Port Ambrose (US) & Port Meridian (UK): The Untold Tale of Two Ports

Despite Claims about Imports, Corporate Connections Expose Export Future for Proposed Facility Offshore of New York & New Jersey Coast That Would Devastate the Region
Groups urge companies to come clean about their intent to export


A triangle of corporate connections makes clear the link between natural gas imports and exports for the proposed Liberty LNG Port Ambrose facility off the New York and New Jersey coast.  That was the evidence presented today by Clean Ocean Action, Catskills Citizens for Safe Energy, and the Coalition of Nassau County Civic Associations, along with many others in the broadly-based Anti-Liberty LNG coalition. 

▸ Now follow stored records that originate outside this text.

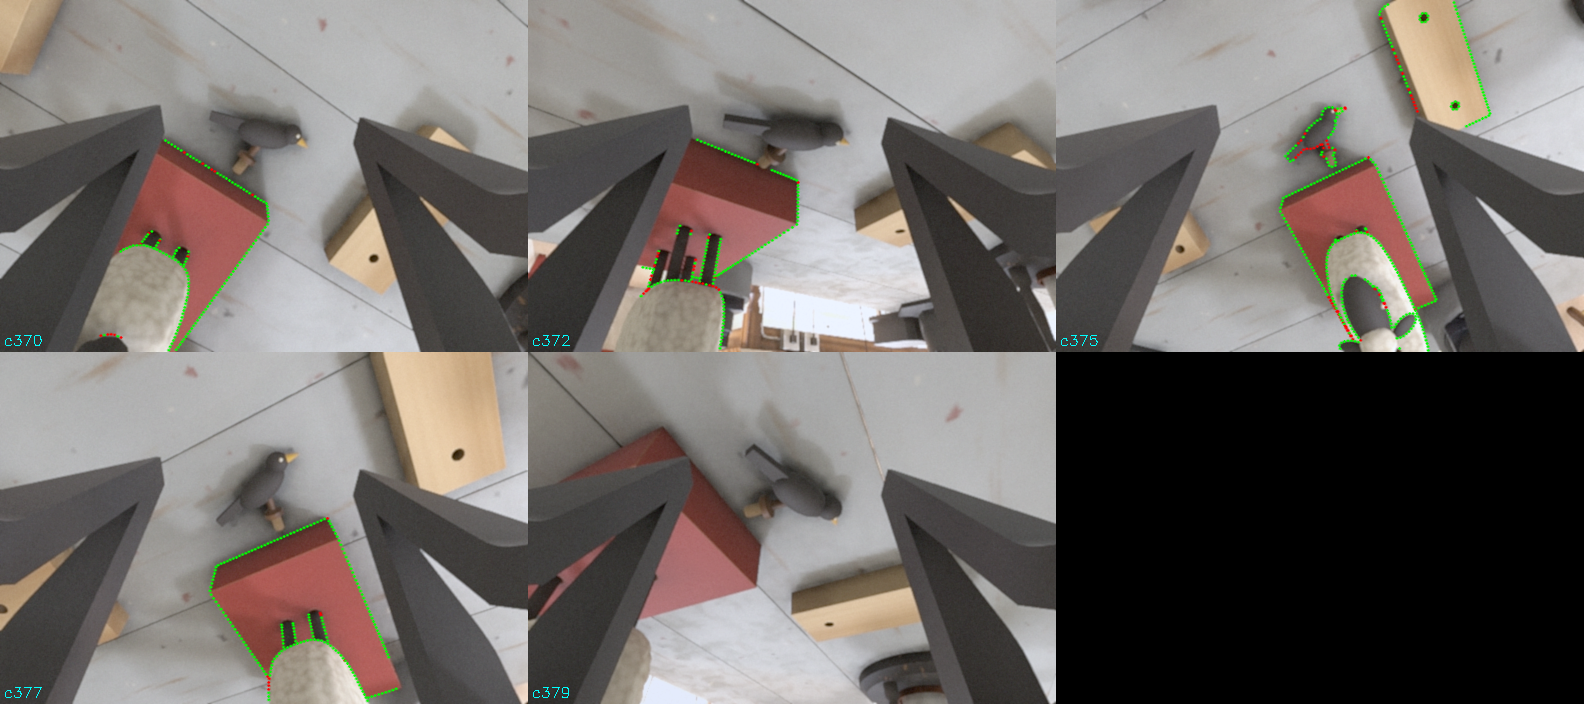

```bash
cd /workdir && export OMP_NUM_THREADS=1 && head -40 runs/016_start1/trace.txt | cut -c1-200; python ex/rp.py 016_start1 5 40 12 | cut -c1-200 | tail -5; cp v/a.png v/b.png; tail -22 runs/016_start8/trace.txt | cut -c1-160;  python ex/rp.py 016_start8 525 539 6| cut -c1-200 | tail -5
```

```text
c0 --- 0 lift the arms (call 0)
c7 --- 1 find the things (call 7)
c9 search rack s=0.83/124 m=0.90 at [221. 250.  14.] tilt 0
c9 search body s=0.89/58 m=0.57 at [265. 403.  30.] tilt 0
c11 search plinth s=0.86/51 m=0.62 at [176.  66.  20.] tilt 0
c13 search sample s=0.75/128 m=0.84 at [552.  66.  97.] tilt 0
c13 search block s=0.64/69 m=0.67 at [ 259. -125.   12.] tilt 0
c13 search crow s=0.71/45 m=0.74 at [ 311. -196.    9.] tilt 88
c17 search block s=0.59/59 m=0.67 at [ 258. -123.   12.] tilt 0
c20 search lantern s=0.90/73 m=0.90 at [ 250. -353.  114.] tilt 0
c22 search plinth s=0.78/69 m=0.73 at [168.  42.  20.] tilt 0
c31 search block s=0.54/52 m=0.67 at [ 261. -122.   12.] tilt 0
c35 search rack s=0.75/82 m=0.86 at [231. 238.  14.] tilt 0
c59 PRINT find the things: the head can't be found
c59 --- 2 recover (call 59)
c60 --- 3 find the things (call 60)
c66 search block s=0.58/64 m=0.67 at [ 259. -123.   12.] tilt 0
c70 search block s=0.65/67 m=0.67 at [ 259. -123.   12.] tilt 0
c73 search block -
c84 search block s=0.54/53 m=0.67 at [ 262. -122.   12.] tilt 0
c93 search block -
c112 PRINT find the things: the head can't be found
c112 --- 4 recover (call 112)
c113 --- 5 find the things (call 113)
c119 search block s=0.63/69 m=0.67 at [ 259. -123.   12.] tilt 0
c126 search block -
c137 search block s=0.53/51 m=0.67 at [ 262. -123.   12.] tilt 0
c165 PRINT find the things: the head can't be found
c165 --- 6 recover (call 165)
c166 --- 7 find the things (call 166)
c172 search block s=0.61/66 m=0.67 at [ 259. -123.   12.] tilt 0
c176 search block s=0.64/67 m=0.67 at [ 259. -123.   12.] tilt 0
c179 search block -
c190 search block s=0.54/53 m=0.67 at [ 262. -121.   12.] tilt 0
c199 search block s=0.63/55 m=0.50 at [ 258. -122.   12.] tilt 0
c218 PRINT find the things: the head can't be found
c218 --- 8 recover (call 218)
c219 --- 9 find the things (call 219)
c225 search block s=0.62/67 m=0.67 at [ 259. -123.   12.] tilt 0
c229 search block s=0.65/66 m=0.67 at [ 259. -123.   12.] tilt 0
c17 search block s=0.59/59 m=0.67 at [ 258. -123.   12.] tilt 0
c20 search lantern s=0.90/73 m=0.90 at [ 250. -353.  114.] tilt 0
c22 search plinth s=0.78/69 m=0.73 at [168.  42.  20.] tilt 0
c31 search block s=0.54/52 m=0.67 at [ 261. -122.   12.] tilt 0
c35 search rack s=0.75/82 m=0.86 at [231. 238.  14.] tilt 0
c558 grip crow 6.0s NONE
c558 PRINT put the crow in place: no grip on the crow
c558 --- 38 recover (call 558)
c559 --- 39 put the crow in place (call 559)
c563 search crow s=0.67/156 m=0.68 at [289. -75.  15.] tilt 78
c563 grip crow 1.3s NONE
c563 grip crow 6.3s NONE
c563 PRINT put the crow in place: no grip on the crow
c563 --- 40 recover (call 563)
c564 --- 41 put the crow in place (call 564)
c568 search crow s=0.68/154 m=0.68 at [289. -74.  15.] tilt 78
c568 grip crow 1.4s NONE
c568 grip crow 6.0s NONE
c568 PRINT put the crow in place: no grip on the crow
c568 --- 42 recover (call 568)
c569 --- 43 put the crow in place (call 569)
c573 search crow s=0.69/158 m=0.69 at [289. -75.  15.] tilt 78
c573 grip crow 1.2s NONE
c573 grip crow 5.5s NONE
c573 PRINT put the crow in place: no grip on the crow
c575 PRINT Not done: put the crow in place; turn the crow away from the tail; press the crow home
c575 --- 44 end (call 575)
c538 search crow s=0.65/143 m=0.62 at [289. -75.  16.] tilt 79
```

This coalition called on Liberty LNG’s owners, West Face Capital (a Cayman Islands investment account), and project lead Roger Whelan, to come clean on the corporate energy interests of Liberty LNG’s owners that have not been disclosed to the public or to the federal agencies reviewing the port in the application.

Across the nation, energy companies by the dozen are lining up to export U.S. domestically produced natural gas – over two dozen companies have already been granted authorizations by the Department of Energy – and, under the law governing Port Ambrose simple written permission from the federal government is all that would be needed to change an import facility license to an export license.

West Face Capital, and Port Ambrose project lead Roger Whelan, have thus far failed to disclose a significant interest in another port – a facility that appears to have been built with Port Ambrose exports in mind.  Last November, Roger Whelan announced, on behalf of West Face Capital, the purchase of “Port Meridian” – a deepwater port of the exact same design as Port Ambrose.  This port, already approved for construction, anticipated to come online around the same time as Port Ambrose, would be operated by Höegh LNG – the exact same company and fleet of LNG vessels as Port Ambrose.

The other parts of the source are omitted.